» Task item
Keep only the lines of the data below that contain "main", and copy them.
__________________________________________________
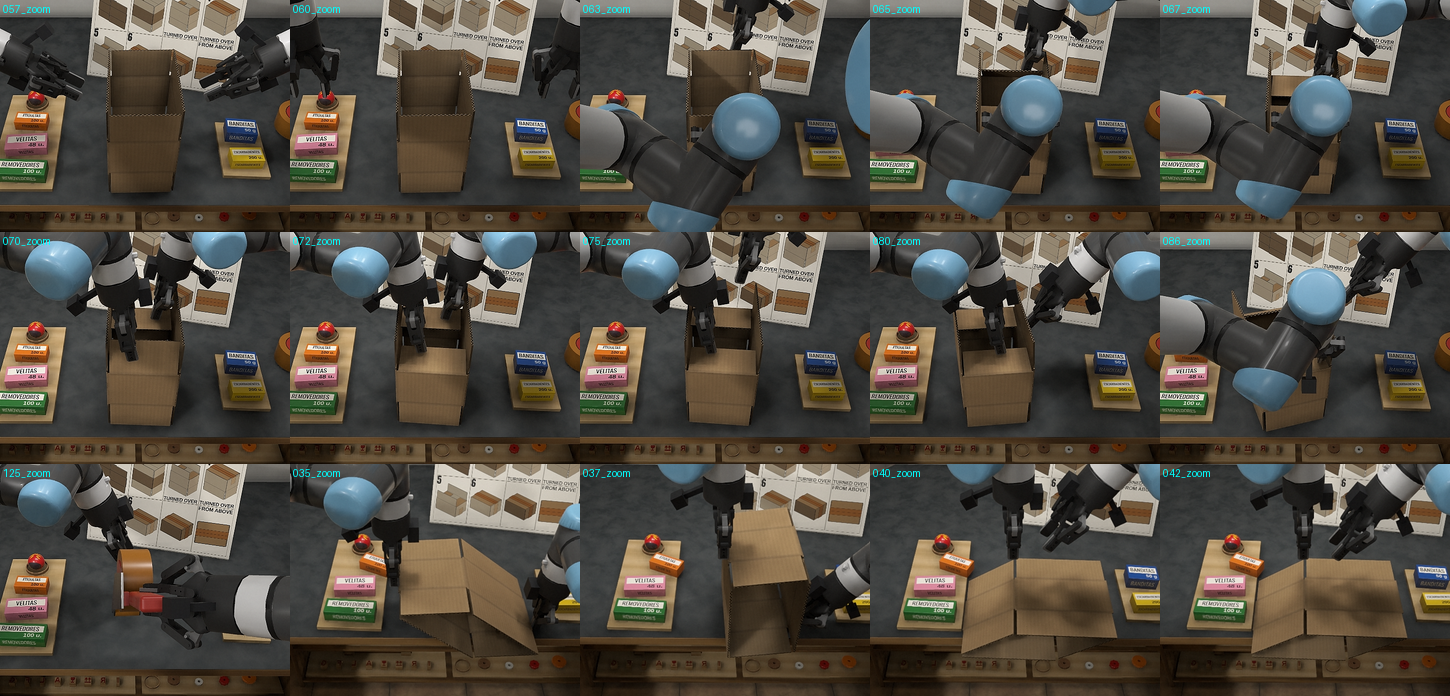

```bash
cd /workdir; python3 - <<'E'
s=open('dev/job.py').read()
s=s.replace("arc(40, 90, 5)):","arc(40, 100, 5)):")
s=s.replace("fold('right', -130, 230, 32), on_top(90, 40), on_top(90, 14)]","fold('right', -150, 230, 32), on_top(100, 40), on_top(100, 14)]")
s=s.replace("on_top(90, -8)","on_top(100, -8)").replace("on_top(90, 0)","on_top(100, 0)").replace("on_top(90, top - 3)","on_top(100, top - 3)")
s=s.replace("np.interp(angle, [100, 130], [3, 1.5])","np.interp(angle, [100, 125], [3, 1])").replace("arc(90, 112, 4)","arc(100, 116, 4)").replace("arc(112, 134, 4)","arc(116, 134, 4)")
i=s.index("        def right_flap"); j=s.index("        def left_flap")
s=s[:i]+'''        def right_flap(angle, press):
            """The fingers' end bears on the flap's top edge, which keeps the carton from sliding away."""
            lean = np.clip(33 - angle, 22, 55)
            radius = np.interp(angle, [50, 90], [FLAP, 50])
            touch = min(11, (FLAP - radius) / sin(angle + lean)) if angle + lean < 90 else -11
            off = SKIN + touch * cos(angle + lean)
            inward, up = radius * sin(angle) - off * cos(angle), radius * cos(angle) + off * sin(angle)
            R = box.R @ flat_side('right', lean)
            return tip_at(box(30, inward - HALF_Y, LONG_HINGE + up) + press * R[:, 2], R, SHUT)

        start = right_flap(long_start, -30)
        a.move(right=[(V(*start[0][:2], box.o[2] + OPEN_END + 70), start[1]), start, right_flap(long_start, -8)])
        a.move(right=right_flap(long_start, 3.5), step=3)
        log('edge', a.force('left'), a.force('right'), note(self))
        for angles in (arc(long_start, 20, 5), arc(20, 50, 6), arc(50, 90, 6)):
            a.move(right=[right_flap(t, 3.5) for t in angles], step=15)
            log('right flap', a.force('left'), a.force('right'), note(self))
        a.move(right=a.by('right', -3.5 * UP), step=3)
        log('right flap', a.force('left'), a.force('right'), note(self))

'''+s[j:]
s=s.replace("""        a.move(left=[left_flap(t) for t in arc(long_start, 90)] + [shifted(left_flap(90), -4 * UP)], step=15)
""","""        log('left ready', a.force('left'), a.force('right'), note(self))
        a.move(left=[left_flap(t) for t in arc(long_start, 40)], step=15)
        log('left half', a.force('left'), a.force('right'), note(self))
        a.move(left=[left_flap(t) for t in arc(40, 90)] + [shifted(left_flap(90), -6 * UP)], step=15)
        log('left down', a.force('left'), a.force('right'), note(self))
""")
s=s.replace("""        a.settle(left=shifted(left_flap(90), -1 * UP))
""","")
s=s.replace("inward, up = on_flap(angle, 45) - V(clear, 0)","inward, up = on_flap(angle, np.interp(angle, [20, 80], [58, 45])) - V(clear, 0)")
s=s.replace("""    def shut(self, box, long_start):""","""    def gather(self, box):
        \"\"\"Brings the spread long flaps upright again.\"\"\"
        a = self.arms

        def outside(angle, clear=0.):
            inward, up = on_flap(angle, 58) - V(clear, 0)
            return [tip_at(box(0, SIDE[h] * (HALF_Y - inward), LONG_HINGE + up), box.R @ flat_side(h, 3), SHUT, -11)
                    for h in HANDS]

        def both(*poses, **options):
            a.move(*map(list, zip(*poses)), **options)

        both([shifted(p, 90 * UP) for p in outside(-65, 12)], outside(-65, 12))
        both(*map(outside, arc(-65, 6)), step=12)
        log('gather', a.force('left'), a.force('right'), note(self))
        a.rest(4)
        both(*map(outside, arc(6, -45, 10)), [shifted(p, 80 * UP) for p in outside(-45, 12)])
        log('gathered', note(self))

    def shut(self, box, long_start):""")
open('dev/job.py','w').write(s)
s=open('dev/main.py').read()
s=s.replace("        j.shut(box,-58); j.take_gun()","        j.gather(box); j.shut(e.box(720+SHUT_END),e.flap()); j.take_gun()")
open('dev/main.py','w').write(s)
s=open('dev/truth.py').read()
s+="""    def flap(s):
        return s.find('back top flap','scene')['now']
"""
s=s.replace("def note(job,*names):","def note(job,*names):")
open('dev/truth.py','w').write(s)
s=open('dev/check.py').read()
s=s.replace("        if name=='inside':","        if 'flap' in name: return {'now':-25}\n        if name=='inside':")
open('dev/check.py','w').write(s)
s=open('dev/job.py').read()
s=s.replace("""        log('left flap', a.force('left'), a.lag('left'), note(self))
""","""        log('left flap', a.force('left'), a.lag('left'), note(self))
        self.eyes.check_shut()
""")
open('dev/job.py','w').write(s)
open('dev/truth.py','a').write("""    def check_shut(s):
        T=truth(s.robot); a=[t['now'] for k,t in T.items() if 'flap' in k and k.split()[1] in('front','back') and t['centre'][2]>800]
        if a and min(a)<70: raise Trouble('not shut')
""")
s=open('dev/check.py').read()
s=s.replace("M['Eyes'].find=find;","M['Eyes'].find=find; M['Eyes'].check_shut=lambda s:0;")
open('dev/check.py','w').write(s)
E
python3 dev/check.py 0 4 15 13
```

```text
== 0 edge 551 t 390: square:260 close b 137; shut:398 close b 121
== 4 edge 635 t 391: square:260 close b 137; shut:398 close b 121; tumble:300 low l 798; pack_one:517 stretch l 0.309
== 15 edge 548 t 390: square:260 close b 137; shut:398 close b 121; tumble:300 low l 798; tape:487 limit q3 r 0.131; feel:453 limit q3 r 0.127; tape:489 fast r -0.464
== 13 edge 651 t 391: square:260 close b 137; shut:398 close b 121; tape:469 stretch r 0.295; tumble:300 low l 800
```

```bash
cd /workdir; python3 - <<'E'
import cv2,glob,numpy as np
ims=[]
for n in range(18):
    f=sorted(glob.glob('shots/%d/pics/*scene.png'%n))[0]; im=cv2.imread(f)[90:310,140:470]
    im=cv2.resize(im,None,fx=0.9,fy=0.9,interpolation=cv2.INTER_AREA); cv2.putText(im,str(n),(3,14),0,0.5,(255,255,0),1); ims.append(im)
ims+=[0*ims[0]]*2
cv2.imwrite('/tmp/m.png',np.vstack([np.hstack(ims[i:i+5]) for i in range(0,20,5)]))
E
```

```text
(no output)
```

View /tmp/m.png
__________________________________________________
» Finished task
s=open('dev/main.py').read()
open('dev/main.py','w').write(s)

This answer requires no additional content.